A helpful bartender’s guide to pouring shots and mixing cocktails the right way.

If you have a party coming up or are simply curious, it can be extremely helpful to understand how many shots and drinks you can get from just one bottle. Of course, this answer varies depending on the bottle size and your preferred shot. Nevertheless, there are some general guidelines so you don’t run dry on your promise of “shots all-round” the next time you’re partying.

bartender pouring shots

Knowing how many shots are in a bottle is also important if you’re stocking a bar. This way, you will not run out of drinks and disappoint many thirsty customers. 

To figure out how many shots are in a typical liquor bottle, we gathered different-sized examples. With more bottles to compare, you will have a better understanding of where you stand when pouring shots the next time you need to. 

So, continue reading as we take the guesswork out of estimating how much liquor you need for the intended number of shots required. After this article, your bar should never run dry again! 


Standard Shot Size

A standard shot carries around 1.5 fluid ounces of liquor or about 44 ml. When we consider bottles of liquor, they come in a range of different sizes. Nonetheless, a typical full-sized bottle holds approximately 25.36 fluid ounces or around 750 ml.

This size bottle will therefore hold slightly over 17 average shots. However, it’s not so straightforward as not all shots are identical. And, as we mentioned, neither are the bottles.

In a bar, shots are carefully measured. For instance, the standard shot of 1.5 fluid ounces will be pretty spot on every time in most bars. But, outside bars where these measurements are not monitored as carefully, the amount in a shot can vary. 

If you have a bottle of vodka and manage to get a dozen or so shots from it, you are probably over-serving. This means you are more than likely serving double shots as this will go through a bottle much quicker. 

shots of brown liquor lined up on a bar

It goes without saying but a larger bottle will yield more shots.

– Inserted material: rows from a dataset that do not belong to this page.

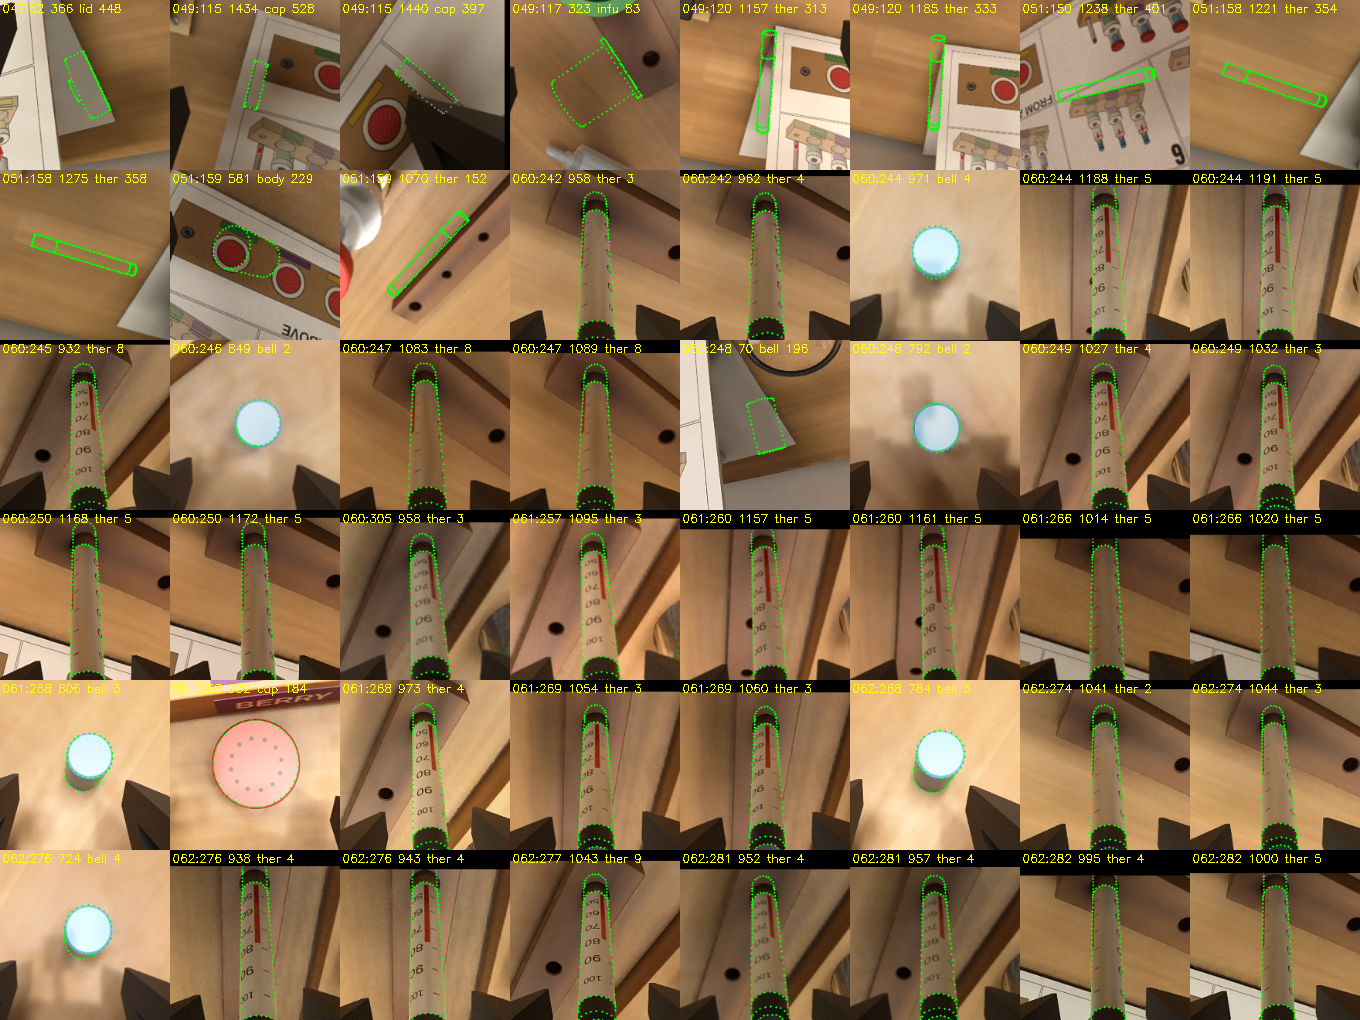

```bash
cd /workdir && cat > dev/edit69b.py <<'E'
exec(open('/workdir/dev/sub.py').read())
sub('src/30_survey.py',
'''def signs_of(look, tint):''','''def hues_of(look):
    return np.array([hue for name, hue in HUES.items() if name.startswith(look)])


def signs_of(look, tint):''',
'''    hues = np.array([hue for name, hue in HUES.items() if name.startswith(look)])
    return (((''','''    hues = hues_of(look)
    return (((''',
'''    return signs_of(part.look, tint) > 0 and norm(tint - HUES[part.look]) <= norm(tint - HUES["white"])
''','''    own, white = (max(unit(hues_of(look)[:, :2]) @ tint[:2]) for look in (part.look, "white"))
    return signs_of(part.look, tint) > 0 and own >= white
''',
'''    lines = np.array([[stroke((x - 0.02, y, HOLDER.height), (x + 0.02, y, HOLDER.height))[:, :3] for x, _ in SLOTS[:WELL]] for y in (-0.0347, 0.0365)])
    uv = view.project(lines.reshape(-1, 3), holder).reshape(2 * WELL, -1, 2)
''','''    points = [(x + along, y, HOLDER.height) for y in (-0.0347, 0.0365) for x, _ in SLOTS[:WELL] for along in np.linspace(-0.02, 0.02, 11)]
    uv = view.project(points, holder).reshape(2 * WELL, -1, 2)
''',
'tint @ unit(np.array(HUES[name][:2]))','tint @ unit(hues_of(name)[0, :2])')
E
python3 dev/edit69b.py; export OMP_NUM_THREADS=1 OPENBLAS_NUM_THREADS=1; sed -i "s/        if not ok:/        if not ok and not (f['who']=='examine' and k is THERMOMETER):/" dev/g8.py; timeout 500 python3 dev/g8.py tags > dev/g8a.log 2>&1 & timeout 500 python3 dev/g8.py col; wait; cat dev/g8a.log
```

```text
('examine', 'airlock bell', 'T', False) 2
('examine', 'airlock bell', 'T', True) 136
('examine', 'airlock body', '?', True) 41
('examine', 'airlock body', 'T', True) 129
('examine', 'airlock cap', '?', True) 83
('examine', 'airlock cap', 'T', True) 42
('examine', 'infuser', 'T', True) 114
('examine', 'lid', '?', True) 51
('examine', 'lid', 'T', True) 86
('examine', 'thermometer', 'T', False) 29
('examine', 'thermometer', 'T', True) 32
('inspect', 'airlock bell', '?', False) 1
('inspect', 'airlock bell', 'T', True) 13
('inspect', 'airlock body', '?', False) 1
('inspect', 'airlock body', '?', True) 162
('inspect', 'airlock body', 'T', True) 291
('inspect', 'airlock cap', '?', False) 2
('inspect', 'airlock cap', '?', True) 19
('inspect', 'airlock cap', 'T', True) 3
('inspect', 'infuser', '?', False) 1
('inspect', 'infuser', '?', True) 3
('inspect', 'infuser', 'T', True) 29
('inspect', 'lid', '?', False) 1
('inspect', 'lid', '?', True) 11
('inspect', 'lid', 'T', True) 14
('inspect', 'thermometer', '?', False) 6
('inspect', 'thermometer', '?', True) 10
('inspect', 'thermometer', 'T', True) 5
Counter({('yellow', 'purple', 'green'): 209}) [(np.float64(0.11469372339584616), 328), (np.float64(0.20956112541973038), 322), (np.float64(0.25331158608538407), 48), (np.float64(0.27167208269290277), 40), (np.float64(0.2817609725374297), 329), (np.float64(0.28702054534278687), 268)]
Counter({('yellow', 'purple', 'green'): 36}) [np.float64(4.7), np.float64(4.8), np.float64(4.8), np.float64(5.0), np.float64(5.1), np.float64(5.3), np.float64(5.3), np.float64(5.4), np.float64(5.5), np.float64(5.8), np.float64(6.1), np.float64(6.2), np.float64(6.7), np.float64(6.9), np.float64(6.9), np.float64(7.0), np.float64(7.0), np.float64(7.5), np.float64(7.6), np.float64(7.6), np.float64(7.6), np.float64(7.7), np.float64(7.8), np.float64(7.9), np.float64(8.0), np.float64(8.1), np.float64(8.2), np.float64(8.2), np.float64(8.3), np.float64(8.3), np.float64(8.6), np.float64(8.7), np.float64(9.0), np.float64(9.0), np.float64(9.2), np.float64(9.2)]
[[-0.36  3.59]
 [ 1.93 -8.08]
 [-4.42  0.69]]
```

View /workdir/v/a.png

In the U.S, standard bottle sizes range from a small 50 ml to a 1.75 L handle. On the whole, a 1.75 L bottle will provide about 40 standard-sized shots whereas a smaller 50 ml bottle will supply only one, slightly larger shot. 

We should also examine the average cocktail pour when finding out how many shots are in a standard bottle of liquor. The base liquor of a cocktail such as rum, vodka, gin, etc, is usually a standard shot consisting of 1 ½ ounces. Liqueurs are generally poured between ½ an ounce and ¾ an ounce. 

When accent juices, such as lemon and lime are used, ¼ of an ounce to ⅓ an ounce is typically poured. When filing a tall drink or a highball with juice or some kind of soda, you will usually need 4 to 6 ounces. 


How Many Shots Does a Bottle of Liquor Have?

As well as the regular 750 ml or 25.4-ounce bottles, some liquors are available in liters or pints. The largest bottles (magnums and handles) are quite rare so you shouldn’t expect to find these in your local grocery store. 

Below, we have set out some of the most popular bottle sizes in both metric and U.S. measurements. We have also included the average number of standard 1 ½-ounce shots that each bottle will supply.

Shots Per Bottle

Miniature (Mini or Nap) – 50 ml, 1.7 oz, 1 shot per bottle

Quarter pint – 100 ml, 3.4 oz, 2 shots per bottle

Half a pint – 200 ml, 6.8 oz, 4 shots per bottle

1 pint – 375 ml, 12.7 oz, 8 shots per bottle

A standard bottle (a fifth) – 750 ml, 25.4 oz, 16 shots per bottle

Liter bottle – 1 L, 33.8 oz, 22 shots per bottle

A Magnum – 1.5 L, 50.7 oz, 33 shots per bottle

Half a Gallon (Handle) – 1.75 L, 59.2 oz, 39 shots per bottle

Double-Magnum (Jeroboam) – 3 L, 101.4 oz, 67 shots per bottle

Rehoboam – 4.5 L, 152.2 oz, 1010 shots per bottle 

As you can see, the size of the bottle greatly affects how many shots it can yield. It’s basic math – the bigger the bottle, the more shots you will get.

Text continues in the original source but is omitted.